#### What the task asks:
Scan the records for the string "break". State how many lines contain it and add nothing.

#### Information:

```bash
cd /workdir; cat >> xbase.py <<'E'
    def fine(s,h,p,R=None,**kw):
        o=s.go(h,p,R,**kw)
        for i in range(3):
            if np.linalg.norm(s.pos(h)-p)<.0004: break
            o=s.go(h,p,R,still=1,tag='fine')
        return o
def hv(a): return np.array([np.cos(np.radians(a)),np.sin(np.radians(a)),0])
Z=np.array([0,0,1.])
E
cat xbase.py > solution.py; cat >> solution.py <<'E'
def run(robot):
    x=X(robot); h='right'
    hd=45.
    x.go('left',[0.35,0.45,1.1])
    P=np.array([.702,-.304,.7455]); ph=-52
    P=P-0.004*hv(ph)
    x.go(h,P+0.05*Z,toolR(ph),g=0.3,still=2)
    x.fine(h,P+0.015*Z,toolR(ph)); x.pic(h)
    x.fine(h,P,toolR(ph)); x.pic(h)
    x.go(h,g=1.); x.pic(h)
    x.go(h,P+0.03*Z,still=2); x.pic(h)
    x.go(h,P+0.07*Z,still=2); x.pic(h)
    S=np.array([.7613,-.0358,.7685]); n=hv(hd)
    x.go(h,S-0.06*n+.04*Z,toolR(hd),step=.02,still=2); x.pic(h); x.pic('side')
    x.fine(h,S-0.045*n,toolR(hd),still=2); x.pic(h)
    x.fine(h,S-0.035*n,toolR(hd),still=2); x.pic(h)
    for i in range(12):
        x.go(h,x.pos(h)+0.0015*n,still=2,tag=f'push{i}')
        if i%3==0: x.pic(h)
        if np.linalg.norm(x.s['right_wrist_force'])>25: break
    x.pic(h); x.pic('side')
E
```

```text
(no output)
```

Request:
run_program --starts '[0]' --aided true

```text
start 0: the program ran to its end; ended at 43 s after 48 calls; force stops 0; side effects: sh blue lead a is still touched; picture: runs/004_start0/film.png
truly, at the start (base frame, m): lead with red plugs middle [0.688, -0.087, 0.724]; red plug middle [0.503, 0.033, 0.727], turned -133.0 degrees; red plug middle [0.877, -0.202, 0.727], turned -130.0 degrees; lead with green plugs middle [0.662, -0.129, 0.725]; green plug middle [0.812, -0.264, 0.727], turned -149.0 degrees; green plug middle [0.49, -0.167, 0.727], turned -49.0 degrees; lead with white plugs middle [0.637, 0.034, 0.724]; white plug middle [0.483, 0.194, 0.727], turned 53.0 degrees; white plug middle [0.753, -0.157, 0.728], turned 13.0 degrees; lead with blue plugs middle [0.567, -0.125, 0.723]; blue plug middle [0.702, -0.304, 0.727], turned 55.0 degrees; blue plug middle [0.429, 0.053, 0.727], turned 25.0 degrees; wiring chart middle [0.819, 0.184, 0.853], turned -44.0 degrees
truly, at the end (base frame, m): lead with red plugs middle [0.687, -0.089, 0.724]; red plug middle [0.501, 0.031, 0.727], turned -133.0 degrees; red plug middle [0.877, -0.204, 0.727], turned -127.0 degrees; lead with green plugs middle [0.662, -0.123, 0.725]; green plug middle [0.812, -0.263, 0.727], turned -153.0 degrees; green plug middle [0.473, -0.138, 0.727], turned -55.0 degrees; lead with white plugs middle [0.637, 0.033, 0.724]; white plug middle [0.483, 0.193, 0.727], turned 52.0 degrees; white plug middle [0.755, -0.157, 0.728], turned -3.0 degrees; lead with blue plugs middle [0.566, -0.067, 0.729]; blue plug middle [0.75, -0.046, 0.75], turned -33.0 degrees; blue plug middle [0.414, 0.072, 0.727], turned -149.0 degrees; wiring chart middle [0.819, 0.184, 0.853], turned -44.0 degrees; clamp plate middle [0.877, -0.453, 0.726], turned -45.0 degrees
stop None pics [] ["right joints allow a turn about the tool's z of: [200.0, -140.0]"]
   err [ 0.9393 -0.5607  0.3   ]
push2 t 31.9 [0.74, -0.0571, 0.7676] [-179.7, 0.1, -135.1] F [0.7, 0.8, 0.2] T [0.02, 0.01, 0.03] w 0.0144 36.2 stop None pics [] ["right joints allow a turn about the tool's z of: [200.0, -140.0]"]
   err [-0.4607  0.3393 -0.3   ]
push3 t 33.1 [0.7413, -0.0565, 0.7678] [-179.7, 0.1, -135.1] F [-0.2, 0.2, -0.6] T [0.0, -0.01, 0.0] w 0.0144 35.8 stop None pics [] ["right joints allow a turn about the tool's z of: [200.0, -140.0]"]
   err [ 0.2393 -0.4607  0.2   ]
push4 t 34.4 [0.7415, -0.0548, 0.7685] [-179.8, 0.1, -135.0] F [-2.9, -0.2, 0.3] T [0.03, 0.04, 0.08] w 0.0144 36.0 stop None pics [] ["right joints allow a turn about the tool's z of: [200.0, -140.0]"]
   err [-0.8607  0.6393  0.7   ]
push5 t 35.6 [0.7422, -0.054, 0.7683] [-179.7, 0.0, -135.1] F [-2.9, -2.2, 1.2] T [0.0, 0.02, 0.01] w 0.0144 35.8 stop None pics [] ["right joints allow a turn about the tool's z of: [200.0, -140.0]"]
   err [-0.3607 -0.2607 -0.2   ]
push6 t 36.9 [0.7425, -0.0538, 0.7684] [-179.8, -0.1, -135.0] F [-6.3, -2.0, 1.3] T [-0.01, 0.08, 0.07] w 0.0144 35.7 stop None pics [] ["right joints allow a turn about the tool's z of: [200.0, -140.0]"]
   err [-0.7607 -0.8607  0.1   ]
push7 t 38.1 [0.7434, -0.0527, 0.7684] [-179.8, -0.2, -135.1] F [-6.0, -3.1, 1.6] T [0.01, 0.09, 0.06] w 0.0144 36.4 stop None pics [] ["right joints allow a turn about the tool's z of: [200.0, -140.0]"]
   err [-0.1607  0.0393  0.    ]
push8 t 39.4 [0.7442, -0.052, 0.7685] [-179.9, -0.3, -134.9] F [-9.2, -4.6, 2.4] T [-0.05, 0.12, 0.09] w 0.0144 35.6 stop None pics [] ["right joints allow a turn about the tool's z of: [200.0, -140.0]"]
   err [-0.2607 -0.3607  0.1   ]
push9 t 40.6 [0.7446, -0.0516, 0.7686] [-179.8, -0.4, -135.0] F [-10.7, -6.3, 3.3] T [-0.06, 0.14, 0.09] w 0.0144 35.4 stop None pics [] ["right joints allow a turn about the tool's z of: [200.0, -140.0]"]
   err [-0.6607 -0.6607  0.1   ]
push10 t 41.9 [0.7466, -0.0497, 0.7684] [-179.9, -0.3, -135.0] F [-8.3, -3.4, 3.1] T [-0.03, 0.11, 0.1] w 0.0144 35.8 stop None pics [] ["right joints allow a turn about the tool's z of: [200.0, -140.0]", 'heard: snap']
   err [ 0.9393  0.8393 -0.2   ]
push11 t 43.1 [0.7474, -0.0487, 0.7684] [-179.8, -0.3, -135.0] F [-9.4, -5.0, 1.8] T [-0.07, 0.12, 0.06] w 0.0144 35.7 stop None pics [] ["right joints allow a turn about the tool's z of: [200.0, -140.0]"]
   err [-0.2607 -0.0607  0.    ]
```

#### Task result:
2